Download or read book Banana Cultures written by John Soluri and published by University of Texas Press. This book was released on 2021-03-09 with total page 369 pages. Available in PDF, EPUB and Kindle. Book excerpt: Bananas, the most frequently consumed fresh fruit in the United States, have been linked to Miss Chiquita and Carmen Miranda, "banana republics," and Banana Republic clothing stores—everything from exotic kitsch, to Third World dictatorships, to middle-class fashion. But how did the rise in banana consumption in the United States affect the banana-growing regions of Central America? In this lively, interdisciplinary study, John Soluri integrates agroecology, anthropology, political economy, and history to trace the symbiotic growth of the export banana industry in Honduras and the consumer mass market in the United States. Beginning in the 1870s, when bananas first appeared in the U.S. marketplace, Soluri examines the tensions between the small-scale growers, who dominated the trade in the early years, and the shippers.
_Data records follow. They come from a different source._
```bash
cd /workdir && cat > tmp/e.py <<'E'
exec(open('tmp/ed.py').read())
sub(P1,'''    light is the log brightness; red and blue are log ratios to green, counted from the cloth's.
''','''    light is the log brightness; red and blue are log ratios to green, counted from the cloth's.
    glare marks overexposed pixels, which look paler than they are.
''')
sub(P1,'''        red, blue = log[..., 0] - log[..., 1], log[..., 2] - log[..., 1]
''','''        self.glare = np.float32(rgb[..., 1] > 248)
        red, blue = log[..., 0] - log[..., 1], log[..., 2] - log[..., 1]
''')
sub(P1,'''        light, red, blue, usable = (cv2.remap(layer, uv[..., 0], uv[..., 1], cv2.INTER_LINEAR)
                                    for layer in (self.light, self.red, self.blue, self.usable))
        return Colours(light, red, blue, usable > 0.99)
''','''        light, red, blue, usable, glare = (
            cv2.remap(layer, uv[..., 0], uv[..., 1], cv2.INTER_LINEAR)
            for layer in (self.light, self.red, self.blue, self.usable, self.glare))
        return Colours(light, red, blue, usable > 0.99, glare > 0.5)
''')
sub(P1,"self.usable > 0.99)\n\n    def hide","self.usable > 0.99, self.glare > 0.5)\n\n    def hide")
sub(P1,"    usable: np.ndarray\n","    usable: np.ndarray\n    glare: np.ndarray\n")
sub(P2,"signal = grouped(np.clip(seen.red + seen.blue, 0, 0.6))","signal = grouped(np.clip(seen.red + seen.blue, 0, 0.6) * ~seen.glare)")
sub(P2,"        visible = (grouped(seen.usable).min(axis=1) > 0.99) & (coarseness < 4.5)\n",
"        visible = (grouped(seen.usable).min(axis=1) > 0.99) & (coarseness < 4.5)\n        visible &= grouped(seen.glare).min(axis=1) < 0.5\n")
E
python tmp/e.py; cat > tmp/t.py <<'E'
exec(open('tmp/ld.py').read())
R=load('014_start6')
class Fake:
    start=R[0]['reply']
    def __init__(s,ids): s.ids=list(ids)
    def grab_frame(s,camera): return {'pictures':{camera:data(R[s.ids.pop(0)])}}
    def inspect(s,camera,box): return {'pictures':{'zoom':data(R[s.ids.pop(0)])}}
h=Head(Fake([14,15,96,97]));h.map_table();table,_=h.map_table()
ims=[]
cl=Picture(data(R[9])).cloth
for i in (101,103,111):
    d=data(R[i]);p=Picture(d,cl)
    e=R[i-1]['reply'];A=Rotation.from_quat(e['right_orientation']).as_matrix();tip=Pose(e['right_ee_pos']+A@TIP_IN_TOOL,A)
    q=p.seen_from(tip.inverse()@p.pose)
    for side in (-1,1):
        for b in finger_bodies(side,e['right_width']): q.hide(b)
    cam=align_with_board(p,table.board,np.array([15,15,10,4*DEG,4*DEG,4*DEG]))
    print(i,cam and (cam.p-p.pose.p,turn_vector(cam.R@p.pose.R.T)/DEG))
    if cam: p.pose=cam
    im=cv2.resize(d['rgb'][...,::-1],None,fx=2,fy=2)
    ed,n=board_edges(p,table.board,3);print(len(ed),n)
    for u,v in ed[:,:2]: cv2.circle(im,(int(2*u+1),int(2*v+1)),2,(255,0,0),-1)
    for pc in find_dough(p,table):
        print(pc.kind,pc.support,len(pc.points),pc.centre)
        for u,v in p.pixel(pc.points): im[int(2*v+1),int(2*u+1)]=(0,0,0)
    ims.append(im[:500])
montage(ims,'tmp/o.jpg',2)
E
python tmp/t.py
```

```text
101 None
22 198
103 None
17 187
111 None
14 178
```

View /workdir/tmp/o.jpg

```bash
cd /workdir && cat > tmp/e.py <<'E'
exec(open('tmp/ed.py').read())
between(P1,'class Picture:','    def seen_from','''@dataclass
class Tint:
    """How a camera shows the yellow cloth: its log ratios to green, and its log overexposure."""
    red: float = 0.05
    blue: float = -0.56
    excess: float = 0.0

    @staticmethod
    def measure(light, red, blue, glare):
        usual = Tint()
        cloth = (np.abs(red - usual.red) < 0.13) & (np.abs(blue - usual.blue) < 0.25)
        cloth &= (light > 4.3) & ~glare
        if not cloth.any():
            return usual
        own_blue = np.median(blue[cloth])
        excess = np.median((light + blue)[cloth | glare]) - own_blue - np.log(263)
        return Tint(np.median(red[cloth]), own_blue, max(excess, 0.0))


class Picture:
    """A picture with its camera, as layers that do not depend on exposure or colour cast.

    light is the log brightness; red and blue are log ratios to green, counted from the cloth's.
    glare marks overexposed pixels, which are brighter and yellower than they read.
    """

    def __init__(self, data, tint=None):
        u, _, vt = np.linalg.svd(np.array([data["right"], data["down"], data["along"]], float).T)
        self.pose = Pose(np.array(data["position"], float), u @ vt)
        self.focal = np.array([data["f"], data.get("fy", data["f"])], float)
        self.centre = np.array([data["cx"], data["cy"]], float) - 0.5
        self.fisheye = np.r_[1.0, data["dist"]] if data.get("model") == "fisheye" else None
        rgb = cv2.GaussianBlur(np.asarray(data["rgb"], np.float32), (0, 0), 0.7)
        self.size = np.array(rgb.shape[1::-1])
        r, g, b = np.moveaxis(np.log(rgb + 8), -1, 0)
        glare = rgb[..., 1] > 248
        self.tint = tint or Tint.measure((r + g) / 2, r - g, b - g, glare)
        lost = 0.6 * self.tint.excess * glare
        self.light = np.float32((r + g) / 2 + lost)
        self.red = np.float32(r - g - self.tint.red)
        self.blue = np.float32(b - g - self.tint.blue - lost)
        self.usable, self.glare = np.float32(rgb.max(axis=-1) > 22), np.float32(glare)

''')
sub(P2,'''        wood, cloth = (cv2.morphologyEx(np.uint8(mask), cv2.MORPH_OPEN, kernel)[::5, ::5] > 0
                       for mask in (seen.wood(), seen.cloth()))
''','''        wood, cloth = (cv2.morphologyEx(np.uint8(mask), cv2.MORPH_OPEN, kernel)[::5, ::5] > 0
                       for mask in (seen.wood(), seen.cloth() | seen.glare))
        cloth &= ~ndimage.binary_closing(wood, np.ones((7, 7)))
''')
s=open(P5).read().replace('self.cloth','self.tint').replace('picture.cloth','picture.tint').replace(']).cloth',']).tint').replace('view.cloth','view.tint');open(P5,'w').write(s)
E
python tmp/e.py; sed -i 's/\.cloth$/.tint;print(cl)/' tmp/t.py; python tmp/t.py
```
He then shows how rising demand led to changes in production that resulted in the formation of major agribusinesses, spawned international migrations, and transformed great swaths of the Honduran environment into monocultures susceptible to plant disease epidemics that in turn changed Central American livelihoods. Soluri also looks at labor practices and workers' lives, changing gender roles on the banana plantations, the effects of pesticides on the Honduran environment and people, and the mass marketing of bananas to consumers in the United States. His multifaceted account of a century of banana production and consumption adds an important chapter to the history of Honduras, as well as to the larger history of globalization and its effects on rural peoples, local economies, and biodiversity.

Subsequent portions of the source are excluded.